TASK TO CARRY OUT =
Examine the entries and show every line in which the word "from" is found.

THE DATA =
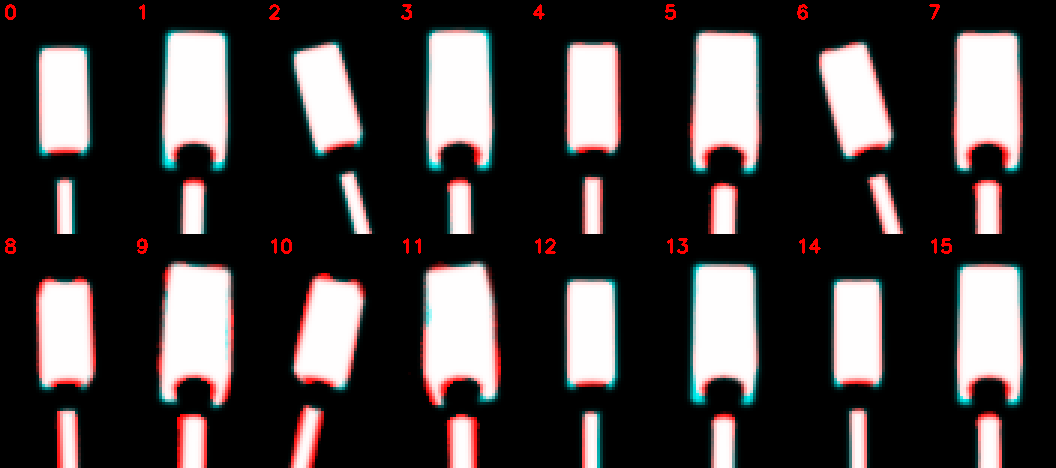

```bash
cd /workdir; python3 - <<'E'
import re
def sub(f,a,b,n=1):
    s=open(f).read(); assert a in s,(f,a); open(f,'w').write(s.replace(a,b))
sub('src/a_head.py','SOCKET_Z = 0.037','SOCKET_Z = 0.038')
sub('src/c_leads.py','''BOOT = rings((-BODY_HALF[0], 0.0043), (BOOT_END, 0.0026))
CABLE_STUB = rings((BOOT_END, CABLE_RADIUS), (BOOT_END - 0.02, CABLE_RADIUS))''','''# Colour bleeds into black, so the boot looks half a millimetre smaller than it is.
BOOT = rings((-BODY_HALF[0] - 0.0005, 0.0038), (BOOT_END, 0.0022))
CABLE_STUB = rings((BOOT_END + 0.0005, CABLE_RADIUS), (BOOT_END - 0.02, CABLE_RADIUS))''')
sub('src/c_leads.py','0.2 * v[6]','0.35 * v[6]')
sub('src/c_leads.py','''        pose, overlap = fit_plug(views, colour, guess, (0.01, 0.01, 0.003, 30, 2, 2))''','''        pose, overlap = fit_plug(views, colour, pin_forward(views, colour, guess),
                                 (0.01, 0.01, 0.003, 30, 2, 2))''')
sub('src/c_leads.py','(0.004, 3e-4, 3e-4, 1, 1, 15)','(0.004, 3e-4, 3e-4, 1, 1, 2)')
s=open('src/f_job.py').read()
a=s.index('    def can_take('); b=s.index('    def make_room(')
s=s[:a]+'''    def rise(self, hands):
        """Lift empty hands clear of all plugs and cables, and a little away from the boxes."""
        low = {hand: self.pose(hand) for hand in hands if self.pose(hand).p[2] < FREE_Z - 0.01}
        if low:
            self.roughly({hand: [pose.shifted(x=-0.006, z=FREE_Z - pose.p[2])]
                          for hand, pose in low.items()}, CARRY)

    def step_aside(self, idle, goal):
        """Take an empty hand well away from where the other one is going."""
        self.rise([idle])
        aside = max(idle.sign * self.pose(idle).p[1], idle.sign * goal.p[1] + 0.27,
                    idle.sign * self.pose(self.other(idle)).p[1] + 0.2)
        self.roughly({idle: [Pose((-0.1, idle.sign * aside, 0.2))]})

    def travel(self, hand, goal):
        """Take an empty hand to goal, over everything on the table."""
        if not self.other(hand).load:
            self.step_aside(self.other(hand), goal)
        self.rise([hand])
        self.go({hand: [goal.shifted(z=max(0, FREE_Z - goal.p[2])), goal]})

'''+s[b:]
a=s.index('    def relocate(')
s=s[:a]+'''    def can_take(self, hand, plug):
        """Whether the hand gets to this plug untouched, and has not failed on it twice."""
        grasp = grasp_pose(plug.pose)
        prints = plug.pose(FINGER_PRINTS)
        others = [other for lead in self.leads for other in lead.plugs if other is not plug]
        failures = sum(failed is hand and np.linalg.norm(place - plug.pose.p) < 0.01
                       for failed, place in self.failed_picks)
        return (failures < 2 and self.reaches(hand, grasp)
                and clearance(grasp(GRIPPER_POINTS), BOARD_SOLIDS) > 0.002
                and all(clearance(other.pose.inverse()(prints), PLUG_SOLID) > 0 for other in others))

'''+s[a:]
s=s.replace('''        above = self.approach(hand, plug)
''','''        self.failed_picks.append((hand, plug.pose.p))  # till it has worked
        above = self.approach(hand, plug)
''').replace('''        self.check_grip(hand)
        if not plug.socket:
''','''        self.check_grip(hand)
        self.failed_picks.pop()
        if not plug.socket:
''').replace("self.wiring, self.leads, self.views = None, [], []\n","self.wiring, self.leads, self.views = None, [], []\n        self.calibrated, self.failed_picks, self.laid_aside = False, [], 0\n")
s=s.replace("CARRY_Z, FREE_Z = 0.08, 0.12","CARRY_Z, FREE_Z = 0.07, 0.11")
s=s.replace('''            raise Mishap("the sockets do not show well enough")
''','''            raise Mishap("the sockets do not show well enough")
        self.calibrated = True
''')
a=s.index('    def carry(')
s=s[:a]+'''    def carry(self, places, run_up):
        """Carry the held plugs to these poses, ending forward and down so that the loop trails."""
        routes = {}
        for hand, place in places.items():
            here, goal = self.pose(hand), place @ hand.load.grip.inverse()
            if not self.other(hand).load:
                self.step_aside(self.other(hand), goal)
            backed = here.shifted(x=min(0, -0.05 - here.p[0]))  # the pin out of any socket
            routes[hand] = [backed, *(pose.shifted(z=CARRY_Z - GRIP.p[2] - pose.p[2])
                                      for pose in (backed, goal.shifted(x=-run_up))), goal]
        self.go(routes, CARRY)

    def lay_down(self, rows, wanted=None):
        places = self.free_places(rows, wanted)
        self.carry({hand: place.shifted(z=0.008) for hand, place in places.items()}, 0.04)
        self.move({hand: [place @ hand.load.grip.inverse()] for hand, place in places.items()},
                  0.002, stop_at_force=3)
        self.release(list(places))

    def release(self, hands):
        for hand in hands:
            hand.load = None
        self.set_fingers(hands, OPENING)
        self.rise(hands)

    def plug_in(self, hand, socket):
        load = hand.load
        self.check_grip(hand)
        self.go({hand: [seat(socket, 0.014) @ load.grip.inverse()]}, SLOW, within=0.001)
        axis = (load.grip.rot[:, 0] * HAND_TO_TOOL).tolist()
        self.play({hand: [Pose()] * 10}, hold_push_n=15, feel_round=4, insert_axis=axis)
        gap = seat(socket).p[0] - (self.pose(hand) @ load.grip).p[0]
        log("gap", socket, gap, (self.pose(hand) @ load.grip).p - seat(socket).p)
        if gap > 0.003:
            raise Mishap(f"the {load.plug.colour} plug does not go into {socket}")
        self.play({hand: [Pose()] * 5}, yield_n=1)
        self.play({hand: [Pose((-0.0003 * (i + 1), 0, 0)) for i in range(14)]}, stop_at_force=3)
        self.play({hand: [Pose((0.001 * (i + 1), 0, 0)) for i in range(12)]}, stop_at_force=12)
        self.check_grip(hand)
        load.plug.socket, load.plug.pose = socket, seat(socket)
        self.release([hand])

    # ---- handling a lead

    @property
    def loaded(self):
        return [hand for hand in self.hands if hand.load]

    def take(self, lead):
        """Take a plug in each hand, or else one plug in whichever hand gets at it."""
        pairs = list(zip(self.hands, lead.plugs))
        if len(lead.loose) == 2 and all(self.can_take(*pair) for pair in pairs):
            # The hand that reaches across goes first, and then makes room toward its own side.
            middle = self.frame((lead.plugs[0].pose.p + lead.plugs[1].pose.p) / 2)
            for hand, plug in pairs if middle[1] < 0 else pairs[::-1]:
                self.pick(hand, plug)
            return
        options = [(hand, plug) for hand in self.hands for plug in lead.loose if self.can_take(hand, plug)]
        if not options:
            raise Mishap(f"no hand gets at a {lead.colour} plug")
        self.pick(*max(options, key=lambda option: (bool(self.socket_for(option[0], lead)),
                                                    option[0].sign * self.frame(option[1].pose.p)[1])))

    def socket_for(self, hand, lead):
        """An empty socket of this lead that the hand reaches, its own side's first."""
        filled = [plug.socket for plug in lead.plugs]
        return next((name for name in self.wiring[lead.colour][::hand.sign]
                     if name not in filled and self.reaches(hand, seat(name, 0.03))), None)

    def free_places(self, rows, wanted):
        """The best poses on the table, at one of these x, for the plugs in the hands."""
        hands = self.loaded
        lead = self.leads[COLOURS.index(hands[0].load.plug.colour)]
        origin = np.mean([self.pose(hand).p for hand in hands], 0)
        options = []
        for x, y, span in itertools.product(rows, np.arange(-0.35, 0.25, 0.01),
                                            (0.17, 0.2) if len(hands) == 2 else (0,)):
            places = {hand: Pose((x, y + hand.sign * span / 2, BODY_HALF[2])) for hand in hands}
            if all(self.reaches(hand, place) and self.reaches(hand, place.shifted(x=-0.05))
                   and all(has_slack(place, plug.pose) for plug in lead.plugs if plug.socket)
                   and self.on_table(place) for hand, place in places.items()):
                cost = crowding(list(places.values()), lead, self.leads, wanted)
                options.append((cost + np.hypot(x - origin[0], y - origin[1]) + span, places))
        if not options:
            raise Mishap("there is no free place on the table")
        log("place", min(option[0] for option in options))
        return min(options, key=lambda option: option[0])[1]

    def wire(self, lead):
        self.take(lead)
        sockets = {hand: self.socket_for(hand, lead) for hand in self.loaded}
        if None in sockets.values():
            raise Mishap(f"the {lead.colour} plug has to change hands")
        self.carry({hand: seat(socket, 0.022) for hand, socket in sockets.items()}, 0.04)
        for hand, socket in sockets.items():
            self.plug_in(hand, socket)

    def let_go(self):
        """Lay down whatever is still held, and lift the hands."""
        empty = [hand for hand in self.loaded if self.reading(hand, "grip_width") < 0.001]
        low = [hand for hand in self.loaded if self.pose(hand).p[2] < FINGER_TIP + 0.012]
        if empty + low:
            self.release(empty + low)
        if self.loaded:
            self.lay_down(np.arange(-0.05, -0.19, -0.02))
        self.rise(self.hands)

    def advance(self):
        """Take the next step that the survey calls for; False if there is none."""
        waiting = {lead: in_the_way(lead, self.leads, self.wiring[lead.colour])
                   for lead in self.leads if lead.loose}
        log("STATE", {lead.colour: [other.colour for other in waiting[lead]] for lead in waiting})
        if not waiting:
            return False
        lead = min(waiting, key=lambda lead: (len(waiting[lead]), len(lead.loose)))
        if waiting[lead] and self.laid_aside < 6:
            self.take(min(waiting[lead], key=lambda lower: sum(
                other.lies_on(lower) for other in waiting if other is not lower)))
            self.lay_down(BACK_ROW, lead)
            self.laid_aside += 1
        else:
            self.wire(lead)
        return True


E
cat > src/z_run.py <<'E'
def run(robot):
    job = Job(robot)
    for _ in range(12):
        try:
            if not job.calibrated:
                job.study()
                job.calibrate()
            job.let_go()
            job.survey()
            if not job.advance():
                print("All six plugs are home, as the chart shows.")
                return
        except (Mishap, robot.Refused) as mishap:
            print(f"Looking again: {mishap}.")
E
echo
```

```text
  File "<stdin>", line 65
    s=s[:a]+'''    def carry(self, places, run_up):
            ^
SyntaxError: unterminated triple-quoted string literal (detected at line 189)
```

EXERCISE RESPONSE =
        """Lift empty hands clear of all plugs and cables, and a little away from the boxes."""
        """Take an empty hand well away from where the other one is going."""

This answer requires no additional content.